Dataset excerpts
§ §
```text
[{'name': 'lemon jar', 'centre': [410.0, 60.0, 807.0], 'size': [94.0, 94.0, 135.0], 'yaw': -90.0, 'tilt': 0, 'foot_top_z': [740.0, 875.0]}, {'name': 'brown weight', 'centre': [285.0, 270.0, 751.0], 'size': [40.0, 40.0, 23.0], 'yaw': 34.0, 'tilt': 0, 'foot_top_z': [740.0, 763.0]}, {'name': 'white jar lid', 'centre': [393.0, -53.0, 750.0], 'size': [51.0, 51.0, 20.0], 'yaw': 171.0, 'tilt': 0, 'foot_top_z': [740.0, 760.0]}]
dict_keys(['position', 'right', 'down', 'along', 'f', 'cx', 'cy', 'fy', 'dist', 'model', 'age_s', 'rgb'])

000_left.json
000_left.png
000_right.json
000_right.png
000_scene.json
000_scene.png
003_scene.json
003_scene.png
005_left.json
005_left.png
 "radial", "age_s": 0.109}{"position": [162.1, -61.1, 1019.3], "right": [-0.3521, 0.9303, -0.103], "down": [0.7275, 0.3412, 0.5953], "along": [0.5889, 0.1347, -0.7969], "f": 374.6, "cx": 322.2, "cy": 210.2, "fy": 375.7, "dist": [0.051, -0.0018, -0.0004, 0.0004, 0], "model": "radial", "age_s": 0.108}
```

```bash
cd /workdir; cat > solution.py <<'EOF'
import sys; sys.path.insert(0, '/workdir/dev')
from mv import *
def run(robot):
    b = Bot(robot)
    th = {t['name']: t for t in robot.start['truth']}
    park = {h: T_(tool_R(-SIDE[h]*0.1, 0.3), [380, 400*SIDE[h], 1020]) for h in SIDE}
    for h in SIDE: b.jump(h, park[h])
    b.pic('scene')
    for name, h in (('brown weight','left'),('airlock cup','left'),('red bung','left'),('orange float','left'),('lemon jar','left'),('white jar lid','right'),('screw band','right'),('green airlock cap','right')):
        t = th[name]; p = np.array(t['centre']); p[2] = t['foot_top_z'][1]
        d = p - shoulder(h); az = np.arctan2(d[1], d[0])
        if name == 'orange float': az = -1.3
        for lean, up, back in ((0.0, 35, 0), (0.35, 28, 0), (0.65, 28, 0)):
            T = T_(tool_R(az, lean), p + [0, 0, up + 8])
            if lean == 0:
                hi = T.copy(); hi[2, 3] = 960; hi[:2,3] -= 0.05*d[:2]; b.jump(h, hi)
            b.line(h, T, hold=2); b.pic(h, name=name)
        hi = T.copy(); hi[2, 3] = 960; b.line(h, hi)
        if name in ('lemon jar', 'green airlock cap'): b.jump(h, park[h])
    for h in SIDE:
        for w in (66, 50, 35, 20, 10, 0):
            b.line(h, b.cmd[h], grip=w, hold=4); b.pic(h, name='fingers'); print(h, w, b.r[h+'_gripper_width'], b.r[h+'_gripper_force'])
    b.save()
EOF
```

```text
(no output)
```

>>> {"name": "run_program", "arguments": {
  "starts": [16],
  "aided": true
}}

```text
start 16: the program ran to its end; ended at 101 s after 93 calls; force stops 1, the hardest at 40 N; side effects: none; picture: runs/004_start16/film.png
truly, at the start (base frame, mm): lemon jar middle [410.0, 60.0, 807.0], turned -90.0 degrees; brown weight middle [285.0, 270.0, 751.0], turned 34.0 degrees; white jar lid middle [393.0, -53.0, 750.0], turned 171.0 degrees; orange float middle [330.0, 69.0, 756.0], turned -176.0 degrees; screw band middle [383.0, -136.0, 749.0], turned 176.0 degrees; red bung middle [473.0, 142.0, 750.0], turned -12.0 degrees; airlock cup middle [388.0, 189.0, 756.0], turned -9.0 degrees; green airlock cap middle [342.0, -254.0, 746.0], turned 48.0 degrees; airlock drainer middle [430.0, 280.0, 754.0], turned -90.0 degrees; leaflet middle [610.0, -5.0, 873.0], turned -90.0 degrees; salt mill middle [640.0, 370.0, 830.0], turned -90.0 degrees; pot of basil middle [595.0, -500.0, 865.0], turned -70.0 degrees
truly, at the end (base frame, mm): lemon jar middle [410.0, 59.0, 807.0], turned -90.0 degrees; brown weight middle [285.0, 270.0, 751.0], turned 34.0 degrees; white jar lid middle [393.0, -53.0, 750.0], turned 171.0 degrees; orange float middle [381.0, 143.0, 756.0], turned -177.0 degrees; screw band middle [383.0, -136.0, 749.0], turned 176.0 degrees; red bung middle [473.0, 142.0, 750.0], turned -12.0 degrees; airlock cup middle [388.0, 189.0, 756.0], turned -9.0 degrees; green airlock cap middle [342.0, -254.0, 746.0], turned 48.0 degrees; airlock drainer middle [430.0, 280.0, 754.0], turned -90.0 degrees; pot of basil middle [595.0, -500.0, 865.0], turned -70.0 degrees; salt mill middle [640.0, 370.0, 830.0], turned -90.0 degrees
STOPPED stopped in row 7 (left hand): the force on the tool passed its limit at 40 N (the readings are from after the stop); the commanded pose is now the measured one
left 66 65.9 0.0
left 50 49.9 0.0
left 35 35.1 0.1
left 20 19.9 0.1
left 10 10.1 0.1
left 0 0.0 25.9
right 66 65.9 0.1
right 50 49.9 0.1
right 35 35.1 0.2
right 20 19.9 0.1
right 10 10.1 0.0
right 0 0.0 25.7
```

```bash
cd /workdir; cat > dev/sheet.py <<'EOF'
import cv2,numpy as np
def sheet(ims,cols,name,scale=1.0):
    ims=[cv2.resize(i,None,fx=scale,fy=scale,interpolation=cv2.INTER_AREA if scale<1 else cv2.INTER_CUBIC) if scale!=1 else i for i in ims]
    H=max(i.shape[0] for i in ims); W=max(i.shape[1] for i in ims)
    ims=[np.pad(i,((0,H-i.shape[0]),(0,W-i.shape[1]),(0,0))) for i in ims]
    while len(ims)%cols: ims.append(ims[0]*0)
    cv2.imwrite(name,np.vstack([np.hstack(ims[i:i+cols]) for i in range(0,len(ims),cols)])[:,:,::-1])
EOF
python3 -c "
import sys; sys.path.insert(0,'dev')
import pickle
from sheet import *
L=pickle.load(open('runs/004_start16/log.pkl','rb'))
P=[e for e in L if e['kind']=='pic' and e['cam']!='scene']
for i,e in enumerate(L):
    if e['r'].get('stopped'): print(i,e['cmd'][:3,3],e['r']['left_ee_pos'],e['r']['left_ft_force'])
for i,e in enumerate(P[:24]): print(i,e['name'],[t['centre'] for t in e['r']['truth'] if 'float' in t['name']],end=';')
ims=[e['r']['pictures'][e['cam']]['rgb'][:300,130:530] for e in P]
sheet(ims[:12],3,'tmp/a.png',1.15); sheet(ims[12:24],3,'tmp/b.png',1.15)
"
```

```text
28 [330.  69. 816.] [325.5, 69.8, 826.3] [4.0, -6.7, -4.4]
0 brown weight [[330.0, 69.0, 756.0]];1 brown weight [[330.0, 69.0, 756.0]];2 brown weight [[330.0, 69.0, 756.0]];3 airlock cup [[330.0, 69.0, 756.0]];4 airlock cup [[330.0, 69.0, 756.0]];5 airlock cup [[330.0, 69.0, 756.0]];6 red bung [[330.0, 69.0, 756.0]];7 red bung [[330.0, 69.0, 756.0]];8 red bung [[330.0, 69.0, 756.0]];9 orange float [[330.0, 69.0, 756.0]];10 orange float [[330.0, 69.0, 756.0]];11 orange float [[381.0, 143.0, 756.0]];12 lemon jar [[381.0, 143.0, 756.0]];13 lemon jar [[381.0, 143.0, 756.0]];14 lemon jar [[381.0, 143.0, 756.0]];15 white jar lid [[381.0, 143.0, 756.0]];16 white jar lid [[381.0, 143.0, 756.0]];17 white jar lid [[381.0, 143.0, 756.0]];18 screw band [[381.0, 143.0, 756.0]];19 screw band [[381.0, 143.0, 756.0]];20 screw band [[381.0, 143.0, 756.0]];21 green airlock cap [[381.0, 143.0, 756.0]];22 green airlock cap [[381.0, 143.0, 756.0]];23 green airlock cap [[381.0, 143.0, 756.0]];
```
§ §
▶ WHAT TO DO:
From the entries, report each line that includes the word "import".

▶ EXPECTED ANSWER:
import sys; sys.path.insert(0, '/workdir/dev')
from mv import *
import cv2,numpy as np
import sys; sys.path.insert(0,'dev')
import pickle
from sheet import *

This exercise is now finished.